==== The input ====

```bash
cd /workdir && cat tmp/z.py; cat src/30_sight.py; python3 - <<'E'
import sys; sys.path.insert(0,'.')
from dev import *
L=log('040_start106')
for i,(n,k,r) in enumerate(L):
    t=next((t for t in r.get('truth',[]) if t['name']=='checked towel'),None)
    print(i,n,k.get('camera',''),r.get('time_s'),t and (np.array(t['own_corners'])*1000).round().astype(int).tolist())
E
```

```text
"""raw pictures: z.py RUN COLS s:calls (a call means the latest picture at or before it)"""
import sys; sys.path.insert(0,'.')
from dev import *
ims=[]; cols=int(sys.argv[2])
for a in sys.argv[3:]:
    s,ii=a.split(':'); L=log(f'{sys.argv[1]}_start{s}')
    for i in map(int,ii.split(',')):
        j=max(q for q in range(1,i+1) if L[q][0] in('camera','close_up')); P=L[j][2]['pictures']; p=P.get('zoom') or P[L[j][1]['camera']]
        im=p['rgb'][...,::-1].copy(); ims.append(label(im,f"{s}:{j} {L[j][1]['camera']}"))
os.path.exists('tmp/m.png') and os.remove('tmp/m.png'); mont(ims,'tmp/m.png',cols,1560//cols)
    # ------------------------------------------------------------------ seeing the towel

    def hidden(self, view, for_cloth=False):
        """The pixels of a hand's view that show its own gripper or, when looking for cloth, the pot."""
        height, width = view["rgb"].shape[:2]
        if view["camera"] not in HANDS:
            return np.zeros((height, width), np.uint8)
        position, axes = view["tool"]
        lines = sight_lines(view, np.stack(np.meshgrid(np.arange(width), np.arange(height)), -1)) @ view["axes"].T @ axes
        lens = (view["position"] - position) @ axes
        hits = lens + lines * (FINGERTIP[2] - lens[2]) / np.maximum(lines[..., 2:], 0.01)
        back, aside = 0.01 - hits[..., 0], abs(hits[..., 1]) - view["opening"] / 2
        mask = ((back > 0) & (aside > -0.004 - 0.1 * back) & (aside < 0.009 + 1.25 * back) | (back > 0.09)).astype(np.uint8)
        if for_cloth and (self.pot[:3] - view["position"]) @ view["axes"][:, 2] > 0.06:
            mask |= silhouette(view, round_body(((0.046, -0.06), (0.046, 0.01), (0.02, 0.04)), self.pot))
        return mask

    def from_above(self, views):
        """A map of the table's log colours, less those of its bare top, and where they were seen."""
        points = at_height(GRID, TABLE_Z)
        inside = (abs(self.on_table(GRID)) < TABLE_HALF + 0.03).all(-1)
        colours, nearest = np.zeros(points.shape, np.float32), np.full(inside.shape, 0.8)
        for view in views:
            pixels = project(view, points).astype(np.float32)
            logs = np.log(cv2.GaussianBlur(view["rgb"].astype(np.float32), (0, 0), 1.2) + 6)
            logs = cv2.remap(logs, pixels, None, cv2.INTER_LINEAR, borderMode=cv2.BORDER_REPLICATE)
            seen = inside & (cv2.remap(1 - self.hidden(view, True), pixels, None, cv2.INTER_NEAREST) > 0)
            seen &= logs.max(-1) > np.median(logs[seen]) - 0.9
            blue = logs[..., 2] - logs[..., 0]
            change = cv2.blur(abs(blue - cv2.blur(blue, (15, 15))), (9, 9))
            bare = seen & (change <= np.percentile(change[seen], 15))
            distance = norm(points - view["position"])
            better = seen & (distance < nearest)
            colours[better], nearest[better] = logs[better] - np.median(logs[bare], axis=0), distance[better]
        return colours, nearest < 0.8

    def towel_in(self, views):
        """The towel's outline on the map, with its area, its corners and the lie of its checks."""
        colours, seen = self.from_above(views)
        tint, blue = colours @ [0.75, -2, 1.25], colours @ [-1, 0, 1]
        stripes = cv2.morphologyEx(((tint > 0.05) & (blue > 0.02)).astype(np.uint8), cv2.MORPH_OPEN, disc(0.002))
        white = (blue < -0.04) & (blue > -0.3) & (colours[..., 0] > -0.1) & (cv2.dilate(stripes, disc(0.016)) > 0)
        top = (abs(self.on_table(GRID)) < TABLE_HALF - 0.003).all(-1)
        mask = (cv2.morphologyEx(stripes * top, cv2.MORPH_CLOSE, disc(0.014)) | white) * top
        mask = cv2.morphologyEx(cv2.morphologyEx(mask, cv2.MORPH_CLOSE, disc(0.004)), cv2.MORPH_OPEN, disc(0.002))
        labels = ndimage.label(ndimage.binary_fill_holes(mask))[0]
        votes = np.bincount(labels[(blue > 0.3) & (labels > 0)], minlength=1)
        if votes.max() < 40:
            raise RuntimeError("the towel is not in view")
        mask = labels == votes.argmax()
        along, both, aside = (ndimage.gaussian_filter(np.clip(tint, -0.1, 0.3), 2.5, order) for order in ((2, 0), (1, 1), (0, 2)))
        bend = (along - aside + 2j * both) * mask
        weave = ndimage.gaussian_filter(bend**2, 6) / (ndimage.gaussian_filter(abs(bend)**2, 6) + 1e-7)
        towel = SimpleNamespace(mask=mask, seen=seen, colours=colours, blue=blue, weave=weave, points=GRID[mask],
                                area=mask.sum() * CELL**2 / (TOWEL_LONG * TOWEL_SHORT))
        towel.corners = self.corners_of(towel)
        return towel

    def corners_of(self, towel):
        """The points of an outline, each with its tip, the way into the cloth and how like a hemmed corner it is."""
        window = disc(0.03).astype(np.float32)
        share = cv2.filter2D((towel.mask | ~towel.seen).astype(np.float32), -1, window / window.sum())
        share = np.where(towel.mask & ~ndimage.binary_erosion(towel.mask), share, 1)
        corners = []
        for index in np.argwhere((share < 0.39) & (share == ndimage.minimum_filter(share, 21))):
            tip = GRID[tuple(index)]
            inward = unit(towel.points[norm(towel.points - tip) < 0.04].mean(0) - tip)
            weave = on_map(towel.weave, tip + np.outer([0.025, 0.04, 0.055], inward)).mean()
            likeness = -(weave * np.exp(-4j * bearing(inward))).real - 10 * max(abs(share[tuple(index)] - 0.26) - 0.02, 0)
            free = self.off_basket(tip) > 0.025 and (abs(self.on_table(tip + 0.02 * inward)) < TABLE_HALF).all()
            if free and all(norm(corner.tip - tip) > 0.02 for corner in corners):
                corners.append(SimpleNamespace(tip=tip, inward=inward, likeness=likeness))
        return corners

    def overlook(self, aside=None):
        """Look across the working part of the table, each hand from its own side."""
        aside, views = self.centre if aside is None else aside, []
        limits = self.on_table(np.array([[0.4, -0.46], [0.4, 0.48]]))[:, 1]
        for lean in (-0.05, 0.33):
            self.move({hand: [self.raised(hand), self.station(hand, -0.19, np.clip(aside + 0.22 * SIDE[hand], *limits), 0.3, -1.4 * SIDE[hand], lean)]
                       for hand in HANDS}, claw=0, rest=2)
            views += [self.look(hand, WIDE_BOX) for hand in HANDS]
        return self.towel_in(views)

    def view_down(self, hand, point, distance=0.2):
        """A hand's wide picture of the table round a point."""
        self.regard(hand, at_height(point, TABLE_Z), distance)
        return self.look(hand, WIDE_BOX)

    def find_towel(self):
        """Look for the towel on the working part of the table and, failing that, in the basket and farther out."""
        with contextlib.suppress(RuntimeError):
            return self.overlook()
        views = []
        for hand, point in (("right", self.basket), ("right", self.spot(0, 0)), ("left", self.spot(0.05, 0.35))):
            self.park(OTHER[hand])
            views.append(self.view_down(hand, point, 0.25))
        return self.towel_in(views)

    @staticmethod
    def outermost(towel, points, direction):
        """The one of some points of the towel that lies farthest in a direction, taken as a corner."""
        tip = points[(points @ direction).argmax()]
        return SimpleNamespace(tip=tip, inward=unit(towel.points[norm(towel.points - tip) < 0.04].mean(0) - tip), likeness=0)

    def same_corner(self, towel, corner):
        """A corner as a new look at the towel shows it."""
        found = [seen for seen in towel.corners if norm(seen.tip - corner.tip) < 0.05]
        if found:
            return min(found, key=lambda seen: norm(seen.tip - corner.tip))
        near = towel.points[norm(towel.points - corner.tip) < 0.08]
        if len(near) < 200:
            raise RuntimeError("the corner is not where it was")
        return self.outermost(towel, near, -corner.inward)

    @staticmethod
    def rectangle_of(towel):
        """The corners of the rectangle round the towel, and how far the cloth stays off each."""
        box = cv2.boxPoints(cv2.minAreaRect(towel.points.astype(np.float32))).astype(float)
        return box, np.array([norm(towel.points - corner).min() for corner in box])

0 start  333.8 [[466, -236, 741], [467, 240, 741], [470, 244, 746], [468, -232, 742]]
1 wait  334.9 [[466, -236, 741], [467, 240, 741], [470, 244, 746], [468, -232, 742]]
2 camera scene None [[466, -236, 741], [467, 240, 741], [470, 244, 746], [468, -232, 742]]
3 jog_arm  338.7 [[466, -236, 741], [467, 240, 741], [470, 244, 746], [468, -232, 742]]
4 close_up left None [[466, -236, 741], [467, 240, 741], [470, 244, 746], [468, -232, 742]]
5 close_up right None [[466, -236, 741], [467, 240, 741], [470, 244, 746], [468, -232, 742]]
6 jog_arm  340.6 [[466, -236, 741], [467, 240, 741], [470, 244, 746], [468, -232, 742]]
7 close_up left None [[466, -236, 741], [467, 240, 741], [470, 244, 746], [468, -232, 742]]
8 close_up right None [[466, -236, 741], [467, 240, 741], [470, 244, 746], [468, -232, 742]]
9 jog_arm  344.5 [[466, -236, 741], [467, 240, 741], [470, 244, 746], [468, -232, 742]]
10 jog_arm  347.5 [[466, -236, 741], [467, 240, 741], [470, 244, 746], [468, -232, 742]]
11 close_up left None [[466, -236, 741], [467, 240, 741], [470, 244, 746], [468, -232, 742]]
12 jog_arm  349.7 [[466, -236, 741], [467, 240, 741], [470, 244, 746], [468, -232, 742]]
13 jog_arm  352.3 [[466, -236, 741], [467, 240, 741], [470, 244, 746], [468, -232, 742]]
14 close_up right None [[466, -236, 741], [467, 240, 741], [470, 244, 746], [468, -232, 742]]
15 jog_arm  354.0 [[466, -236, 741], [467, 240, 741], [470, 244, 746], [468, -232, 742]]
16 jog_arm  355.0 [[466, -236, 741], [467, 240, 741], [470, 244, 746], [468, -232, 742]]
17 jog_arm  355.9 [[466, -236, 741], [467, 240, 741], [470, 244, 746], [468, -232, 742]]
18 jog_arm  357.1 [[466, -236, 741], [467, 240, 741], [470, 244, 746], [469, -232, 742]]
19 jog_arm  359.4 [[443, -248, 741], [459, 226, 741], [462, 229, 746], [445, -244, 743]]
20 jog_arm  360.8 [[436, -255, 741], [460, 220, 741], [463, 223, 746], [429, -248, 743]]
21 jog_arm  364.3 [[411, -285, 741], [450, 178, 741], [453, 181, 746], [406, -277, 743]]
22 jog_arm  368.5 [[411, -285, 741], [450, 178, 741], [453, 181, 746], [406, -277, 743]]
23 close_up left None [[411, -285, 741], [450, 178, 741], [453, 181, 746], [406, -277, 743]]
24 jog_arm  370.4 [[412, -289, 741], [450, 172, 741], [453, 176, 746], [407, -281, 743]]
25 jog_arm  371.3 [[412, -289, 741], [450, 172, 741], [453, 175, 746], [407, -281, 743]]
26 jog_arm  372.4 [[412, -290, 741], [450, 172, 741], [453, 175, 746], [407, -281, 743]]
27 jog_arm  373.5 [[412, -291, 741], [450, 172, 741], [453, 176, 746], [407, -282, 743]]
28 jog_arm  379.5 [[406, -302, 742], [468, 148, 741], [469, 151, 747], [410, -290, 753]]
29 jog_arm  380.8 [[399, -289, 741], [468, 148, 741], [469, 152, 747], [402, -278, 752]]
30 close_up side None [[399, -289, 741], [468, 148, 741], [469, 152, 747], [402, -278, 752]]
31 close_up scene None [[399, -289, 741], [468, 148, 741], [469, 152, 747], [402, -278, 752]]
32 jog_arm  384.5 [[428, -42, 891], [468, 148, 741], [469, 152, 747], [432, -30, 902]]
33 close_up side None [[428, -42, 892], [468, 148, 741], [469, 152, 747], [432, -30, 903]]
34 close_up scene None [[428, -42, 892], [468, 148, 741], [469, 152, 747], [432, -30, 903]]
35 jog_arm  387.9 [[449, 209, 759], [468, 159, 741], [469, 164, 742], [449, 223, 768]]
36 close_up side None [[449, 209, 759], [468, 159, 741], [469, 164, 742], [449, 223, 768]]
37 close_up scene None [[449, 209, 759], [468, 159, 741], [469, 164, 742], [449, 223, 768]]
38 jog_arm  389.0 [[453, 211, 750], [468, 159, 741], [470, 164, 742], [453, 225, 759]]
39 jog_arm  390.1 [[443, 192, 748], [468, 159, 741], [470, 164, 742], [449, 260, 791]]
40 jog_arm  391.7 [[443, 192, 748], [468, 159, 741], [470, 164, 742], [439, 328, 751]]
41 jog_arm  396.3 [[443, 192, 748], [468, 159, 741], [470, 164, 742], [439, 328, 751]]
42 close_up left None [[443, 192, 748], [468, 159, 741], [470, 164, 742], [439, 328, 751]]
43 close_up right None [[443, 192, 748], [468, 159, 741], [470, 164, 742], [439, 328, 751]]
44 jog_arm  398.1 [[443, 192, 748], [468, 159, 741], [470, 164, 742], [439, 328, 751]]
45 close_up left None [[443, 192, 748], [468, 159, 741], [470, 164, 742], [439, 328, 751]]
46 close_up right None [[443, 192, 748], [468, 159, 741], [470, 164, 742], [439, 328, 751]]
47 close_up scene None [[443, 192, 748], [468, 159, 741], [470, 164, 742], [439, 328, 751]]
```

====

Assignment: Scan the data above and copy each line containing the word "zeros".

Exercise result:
            return np.zeros((height, width), np.uint8)
        colours, nearest = np.zeros(points.shape, np.float32), np.full(inside.shape, 0.8)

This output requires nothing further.